Core Values: Strong Prayer Base
Categories: Pastor Tim's Blog
|“One of the most amazing things in the Gospels is how much time Jesus spent in prayer. He had only three years of public ministry, but He was never too hurried to spend hours in prayer. He prayed before every difficult task and at every crisis in His ministry. No day began or closed in which He was not in communion with His Father.” – Billy Graham, Hope for a Troubled Heart|
Room to Grow
Hilltown family, of THE CORE VALUES WE IDENTIFIED, this is the area in which I fear we fall short the most. If someone were to visit our church for a month, spending time in our various ministries, would they come away overwhelmed and saying, “Wow, these people genuinely value and believe in the power of prayer!”? I’m not sure they would. And I desperately want that to change.

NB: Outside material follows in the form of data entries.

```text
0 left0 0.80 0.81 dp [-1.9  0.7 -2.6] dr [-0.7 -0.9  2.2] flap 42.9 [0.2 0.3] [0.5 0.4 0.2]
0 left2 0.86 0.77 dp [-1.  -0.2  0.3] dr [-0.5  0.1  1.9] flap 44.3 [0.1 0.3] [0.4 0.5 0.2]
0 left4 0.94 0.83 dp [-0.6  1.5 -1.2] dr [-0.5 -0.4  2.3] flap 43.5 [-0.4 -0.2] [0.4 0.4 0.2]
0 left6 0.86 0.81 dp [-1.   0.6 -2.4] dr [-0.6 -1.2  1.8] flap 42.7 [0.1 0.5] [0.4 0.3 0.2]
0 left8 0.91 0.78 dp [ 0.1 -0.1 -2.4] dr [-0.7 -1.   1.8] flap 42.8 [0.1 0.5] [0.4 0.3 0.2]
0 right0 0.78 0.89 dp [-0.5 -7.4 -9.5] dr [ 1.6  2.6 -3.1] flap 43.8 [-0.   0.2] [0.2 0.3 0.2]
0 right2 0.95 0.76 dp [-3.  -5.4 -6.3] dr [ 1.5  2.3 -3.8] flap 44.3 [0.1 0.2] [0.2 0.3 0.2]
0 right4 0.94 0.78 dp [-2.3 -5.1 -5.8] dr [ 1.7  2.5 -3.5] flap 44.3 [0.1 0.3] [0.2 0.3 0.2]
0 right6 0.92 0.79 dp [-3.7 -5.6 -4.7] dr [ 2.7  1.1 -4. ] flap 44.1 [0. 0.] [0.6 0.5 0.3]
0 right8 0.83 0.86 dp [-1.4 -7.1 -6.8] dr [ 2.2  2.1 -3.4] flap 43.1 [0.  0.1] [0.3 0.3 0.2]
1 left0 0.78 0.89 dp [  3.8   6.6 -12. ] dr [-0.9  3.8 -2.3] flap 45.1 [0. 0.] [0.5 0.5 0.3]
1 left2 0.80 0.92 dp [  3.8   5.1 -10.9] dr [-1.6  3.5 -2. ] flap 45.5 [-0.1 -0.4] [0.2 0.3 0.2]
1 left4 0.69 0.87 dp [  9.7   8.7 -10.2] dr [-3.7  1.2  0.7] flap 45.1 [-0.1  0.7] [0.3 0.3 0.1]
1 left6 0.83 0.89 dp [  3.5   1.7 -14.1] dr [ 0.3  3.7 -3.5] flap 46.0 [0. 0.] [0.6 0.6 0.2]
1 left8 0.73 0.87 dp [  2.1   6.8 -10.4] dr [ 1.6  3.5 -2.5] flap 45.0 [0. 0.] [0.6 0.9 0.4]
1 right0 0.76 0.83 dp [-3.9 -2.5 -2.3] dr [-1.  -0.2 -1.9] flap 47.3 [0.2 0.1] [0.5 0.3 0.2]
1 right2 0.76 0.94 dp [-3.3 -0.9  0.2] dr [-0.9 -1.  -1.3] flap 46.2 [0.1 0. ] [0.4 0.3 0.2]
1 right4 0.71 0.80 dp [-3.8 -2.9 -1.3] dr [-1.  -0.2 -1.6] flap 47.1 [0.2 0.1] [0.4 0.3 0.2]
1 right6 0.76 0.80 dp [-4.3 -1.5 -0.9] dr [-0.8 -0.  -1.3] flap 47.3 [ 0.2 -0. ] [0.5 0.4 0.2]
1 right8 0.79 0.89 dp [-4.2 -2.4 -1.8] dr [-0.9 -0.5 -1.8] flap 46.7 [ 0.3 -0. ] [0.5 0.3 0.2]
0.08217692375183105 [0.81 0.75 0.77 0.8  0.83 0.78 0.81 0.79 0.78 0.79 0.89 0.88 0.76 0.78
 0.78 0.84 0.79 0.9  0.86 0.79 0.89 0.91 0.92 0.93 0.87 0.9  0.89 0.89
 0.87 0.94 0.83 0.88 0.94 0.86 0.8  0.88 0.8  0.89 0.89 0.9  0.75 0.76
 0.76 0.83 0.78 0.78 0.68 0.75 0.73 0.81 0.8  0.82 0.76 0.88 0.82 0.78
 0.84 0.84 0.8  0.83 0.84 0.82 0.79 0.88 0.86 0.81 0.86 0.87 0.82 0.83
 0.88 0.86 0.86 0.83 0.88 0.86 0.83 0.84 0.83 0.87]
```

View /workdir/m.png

Diagnosing and Redirecting
This is the third in our “Core Values” series (see PART 1 HERE, PART 2 HERE) where we set out to answer questions like “What defines Hilltown the most? What do we cherish most and why?” The reason A Strong Prayer Base is included among this list is not because it is something we already do so well, but something we want to do better. And I believe we can and will. I don’t need to overwhelm us with the biblical evidence for the importance of prayer. We know that “the prayer of the righteous is powerful and effective” (James 5:16) and that we are to be “joyful in hope, patient in affliction, faithful in prayer”(Romans 12:12). We see it modeled by Jesus who “often withdrew to lonely places and prayed” (Luke 5:16). We see it modeled in the early church who “were continually devoting themselves to the apostles’ teaching and to fellowship, to the breaking of bread and to prayer” (Acts 2:42).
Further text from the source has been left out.